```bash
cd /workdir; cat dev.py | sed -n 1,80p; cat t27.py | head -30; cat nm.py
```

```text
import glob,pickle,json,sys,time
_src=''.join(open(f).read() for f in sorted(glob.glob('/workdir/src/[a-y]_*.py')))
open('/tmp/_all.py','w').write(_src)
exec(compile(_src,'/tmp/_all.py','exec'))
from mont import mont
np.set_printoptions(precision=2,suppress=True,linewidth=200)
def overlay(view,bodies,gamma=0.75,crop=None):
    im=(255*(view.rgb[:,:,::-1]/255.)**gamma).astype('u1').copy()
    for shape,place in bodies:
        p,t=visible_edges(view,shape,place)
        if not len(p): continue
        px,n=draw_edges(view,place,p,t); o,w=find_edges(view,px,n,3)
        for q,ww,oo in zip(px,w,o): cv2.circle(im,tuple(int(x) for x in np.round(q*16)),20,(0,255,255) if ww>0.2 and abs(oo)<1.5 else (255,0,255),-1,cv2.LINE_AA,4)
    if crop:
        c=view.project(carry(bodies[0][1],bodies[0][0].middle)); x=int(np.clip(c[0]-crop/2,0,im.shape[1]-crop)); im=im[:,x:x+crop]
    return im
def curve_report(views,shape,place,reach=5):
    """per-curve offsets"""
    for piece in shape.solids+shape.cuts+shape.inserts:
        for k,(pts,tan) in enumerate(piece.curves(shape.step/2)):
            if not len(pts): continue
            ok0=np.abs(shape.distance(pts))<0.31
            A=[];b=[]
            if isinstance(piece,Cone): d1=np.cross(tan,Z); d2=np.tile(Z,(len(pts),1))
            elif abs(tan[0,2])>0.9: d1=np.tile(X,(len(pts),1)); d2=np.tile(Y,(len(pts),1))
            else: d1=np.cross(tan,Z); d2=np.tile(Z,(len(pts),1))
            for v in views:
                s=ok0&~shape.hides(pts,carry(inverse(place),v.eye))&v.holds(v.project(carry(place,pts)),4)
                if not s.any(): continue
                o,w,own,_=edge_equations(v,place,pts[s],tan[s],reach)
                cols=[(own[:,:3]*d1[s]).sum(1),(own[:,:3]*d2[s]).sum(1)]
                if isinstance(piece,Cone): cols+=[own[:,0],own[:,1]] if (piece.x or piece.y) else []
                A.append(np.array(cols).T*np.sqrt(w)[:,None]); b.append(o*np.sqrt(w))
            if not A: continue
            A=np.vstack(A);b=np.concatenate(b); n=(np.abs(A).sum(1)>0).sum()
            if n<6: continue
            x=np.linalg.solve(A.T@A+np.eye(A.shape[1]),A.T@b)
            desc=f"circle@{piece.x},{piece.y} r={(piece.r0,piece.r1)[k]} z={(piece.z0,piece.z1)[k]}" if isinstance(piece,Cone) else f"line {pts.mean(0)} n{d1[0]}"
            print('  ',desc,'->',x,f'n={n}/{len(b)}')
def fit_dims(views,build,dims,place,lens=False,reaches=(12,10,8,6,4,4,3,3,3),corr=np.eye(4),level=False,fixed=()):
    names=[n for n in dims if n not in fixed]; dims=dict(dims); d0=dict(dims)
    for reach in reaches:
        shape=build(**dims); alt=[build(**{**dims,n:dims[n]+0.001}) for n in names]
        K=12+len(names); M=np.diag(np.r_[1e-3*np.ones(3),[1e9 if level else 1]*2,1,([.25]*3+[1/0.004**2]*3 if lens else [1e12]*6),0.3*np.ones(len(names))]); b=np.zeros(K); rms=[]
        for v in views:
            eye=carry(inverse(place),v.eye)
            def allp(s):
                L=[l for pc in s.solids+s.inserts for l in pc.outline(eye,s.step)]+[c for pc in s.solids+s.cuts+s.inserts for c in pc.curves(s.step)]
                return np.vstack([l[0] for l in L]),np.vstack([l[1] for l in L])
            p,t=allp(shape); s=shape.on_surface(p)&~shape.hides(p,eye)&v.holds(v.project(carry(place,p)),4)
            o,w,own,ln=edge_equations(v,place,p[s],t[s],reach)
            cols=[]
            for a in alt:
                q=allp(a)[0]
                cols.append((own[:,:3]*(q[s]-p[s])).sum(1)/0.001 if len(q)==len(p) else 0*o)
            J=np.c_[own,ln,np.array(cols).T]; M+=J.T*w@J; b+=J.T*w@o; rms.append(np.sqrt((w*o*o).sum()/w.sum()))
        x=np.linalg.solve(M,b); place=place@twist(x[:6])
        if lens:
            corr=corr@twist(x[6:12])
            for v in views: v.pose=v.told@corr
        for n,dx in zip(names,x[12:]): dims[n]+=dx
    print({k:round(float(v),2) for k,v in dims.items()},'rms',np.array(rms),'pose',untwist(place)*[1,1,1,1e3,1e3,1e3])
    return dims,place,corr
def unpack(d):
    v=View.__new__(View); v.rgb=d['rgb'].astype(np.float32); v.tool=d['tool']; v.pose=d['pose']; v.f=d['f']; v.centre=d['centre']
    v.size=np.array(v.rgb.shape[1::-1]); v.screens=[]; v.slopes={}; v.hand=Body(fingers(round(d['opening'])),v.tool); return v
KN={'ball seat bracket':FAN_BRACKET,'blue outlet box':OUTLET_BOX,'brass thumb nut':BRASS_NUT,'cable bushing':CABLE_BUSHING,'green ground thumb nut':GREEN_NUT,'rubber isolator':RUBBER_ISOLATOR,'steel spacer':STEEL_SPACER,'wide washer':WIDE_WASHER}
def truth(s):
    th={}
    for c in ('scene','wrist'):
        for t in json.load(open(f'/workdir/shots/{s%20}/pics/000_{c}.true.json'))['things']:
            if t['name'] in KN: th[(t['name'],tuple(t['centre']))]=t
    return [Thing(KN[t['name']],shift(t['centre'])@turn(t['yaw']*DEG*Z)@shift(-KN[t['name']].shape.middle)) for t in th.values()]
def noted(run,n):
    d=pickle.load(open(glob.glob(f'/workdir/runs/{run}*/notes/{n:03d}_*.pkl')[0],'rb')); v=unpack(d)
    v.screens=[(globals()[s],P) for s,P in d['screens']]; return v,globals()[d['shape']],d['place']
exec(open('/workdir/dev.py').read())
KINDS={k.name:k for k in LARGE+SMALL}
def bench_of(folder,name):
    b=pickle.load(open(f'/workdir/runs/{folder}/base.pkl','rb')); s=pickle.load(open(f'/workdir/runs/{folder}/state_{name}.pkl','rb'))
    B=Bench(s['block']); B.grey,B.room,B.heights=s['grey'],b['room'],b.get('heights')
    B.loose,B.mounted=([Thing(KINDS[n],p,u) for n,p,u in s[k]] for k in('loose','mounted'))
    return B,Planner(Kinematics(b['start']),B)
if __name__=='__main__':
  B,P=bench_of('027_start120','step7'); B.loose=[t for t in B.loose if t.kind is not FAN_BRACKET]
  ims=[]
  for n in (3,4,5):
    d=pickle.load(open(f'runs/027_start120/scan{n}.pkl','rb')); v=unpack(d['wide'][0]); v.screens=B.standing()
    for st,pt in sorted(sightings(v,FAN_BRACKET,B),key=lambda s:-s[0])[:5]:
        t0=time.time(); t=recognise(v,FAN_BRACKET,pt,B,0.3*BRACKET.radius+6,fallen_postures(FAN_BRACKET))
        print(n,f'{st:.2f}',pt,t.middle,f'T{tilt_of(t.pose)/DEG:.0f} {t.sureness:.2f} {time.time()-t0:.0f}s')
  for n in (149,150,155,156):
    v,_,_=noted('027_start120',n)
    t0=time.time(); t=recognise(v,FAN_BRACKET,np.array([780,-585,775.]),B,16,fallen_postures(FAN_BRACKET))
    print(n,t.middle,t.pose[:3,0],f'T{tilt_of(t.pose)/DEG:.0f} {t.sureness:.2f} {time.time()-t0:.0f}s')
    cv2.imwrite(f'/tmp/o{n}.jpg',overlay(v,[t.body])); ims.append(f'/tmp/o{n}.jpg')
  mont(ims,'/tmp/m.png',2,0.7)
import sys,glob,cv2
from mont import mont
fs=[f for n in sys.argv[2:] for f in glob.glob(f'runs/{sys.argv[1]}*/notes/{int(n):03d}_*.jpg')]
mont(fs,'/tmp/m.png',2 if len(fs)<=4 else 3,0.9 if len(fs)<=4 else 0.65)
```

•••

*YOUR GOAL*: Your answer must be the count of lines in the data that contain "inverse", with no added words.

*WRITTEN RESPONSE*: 2